Aditi Roychoudhury wrote:Thanks for the reply.
I had the understanding that the post-increment/decrement operators are evaluated only after the complete expression is evaluated and the value is returned.
Can someone please confirm this?
Thanks,
Aditi.
Aditi,
These are the fundamental rules regarding expressions with binary operators:
- Each operand in a binary operator must be fully evaluated before the operator acts on the operands.
- Operators are evaluated left to right (first the left operator, then the second operator.)
In your case, you have this:
x = x++ + x--;
You have quite a bit going on here, despite the apparent simplicity:
- An assignment operator.
- A numeric addition operator.
- A postincrement operator.
- A postdecrement operator.
The way this is evaluated is:
Before the assignment can take place, both the LHS (x) and the RHS (x++ + x--) must be evaluated.

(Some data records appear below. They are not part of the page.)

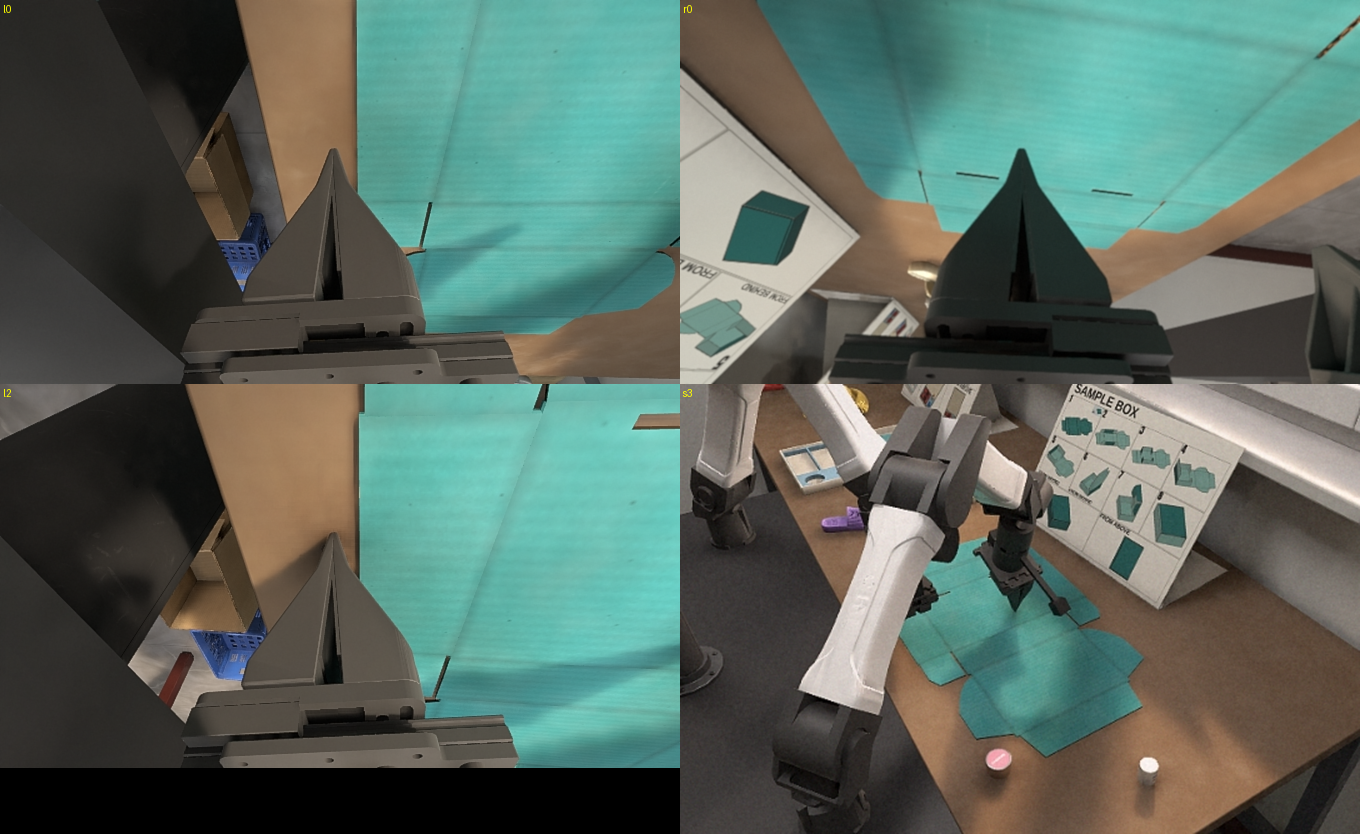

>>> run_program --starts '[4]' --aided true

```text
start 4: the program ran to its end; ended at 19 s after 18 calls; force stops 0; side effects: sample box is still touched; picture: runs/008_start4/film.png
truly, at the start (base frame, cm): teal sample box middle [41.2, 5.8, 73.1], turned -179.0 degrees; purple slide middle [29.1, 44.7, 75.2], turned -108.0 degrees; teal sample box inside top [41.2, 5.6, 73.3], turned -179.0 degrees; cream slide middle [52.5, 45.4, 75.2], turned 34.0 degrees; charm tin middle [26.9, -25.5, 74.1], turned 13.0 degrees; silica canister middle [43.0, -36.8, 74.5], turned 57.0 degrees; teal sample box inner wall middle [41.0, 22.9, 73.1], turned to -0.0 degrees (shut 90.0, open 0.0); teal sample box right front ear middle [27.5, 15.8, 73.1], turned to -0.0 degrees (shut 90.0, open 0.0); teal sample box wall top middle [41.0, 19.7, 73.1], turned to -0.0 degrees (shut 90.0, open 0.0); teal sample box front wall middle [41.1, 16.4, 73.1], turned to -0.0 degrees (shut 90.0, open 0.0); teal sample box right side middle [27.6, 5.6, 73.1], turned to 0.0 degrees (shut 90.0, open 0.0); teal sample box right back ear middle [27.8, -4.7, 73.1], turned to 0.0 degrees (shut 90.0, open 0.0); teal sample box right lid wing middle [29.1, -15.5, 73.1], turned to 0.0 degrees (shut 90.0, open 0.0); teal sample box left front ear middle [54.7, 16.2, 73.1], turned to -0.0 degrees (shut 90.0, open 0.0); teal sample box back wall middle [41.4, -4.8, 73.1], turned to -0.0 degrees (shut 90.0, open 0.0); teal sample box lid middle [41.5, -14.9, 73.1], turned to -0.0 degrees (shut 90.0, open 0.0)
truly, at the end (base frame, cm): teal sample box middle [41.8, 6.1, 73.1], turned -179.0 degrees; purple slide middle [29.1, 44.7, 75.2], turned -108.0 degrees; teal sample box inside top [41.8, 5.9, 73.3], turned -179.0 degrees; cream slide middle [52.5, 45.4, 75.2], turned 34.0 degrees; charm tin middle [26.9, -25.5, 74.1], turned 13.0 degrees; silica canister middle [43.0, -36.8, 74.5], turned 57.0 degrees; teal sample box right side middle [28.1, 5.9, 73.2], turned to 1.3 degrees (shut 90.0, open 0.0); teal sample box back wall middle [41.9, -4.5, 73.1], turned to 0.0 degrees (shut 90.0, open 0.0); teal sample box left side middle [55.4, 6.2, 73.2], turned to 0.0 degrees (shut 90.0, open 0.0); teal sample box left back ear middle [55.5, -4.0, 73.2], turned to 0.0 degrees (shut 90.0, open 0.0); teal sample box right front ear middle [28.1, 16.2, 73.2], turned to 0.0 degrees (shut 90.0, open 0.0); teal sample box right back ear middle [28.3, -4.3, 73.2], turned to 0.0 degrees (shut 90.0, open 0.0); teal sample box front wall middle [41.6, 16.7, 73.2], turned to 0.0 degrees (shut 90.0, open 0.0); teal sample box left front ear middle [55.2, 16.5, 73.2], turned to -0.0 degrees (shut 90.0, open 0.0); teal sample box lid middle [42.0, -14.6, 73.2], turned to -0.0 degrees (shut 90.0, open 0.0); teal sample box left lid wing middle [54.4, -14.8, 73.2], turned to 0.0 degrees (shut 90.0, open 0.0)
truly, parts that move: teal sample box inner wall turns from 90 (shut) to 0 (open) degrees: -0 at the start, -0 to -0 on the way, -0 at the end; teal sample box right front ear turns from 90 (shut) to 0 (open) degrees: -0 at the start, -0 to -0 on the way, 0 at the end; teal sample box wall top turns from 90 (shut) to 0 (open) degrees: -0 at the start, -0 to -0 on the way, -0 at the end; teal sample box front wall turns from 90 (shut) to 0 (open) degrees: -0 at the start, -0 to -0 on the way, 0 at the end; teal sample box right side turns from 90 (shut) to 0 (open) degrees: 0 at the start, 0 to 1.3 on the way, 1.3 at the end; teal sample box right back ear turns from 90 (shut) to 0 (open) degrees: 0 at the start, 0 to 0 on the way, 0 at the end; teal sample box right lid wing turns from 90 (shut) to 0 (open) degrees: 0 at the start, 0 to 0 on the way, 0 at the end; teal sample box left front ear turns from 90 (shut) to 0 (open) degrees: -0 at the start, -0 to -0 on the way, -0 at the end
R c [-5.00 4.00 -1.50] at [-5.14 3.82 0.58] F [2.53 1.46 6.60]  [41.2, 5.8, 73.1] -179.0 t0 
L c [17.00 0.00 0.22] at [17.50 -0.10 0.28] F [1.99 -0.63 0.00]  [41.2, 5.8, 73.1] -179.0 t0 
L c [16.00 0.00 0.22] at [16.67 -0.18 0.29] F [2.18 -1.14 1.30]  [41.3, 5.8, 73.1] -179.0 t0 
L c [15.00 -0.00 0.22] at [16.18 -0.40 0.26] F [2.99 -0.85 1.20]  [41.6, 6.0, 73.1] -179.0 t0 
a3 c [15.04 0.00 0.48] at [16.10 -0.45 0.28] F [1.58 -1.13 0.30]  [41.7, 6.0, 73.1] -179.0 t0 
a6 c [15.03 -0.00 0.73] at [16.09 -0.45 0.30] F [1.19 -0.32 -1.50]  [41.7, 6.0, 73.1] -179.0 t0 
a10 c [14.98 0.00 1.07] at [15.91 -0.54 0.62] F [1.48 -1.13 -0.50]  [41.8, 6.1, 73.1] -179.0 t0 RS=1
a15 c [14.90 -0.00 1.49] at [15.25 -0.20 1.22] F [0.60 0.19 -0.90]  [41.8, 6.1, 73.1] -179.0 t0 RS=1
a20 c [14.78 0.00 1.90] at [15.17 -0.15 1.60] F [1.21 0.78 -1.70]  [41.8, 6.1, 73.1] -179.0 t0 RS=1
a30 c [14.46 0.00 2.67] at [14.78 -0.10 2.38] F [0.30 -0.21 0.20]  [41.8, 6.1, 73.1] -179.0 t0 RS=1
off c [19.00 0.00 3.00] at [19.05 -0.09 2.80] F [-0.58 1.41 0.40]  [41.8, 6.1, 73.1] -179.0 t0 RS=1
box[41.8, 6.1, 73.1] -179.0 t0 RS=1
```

For the RHS itself: both x++ and x-- must be evaluated before the addition can take place.
So x++ is evaluated (changes value of x to 46 and evaluates to 45,) x-- is evaluated (changes value of x to 45 and evaluates to 46,) and then the addition is performed (45 + 46, which equals 91.)
Then 91 is assigned to the variable x (the evaluation of the LHS of the assignment operator.
Analyzing it this way might seem overkill, but if you are systematic you will be able to reach sounder conclusions, especially with expressions that contain side effects like this one (or even more complex expressions.)